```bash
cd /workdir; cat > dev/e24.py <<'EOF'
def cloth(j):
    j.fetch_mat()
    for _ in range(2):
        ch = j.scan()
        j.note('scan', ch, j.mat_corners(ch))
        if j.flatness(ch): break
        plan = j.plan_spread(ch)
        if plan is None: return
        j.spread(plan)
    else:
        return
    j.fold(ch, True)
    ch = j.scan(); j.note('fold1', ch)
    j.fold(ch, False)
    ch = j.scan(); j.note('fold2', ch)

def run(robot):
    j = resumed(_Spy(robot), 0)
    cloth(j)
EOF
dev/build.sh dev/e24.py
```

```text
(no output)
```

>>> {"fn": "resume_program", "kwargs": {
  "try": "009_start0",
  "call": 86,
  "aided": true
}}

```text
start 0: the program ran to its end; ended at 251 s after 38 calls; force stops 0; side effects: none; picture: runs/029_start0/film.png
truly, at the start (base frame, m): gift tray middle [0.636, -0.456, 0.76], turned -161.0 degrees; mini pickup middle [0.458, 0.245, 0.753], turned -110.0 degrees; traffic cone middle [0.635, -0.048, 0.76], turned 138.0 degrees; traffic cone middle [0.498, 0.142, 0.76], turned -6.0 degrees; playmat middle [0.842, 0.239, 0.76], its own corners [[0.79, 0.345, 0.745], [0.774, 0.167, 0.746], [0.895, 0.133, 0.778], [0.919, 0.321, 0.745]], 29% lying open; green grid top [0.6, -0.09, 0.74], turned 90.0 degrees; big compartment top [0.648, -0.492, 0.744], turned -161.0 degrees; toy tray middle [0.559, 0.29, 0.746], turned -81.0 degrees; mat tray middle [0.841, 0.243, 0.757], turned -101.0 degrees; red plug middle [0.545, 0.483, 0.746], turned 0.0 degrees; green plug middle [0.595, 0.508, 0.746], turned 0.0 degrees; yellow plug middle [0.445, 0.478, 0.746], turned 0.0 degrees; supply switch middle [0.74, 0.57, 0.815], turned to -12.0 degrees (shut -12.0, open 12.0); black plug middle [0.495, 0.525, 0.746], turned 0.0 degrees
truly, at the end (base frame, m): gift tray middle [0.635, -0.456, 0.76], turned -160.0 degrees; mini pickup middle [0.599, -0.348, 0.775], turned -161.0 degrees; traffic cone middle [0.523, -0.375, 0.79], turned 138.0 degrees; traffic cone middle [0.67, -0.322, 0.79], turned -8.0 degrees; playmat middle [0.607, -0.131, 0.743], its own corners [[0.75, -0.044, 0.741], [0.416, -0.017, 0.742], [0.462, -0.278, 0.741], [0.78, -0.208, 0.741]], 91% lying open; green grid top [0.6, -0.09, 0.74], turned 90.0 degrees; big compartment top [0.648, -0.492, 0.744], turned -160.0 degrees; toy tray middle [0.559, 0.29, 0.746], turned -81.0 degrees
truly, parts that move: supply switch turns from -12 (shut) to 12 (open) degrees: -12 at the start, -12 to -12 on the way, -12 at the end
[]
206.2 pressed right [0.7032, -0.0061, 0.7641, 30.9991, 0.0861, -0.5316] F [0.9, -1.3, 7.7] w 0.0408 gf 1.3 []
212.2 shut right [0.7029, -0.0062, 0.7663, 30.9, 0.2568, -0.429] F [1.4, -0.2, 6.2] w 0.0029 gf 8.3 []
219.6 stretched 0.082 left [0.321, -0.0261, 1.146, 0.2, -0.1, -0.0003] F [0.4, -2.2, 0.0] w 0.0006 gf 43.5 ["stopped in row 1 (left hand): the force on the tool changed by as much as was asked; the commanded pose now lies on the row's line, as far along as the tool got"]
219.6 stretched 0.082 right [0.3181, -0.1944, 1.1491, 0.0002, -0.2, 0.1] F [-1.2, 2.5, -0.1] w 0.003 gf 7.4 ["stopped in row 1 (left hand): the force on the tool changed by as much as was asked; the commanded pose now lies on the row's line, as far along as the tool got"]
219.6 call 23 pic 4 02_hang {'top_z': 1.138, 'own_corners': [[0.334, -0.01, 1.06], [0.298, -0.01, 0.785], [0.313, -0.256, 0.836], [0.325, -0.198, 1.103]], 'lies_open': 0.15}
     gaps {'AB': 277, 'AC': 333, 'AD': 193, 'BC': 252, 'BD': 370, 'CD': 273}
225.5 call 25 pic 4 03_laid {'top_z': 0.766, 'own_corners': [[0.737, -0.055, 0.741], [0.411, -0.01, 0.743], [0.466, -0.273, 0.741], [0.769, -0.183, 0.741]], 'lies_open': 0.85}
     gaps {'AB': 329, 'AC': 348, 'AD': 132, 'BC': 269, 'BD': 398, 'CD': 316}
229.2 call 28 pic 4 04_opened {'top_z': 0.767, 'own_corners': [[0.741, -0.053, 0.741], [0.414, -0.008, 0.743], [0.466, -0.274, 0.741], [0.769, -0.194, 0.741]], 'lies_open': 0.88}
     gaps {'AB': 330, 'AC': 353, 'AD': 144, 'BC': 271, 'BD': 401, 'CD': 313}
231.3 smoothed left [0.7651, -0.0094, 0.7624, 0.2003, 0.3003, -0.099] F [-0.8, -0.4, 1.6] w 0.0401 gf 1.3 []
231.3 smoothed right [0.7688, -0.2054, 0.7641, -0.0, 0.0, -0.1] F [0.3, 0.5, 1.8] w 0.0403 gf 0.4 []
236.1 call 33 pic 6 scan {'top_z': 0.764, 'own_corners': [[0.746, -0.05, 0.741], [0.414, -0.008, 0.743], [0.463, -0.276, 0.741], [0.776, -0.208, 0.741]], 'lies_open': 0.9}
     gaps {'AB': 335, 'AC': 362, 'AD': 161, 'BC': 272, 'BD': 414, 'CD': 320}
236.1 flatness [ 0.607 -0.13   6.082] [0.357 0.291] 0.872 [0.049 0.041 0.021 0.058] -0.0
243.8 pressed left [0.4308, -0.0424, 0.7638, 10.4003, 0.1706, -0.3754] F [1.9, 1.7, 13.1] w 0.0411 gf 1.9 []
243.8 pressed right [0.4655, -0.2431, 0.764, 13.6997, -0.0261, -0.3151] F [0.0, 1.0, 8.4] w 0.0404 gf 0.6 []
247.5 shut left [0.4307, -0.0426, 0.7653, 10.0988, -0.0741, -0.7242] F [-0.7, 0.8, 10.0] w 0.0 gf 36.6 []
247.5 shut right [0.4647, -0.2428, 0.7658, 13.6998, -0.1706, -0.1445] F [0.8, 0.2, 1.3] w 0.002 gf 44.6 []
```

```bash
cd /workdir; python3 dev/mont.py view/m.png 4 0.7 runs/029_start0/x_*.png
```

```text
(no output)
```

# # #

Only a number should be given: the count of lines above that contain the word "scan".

5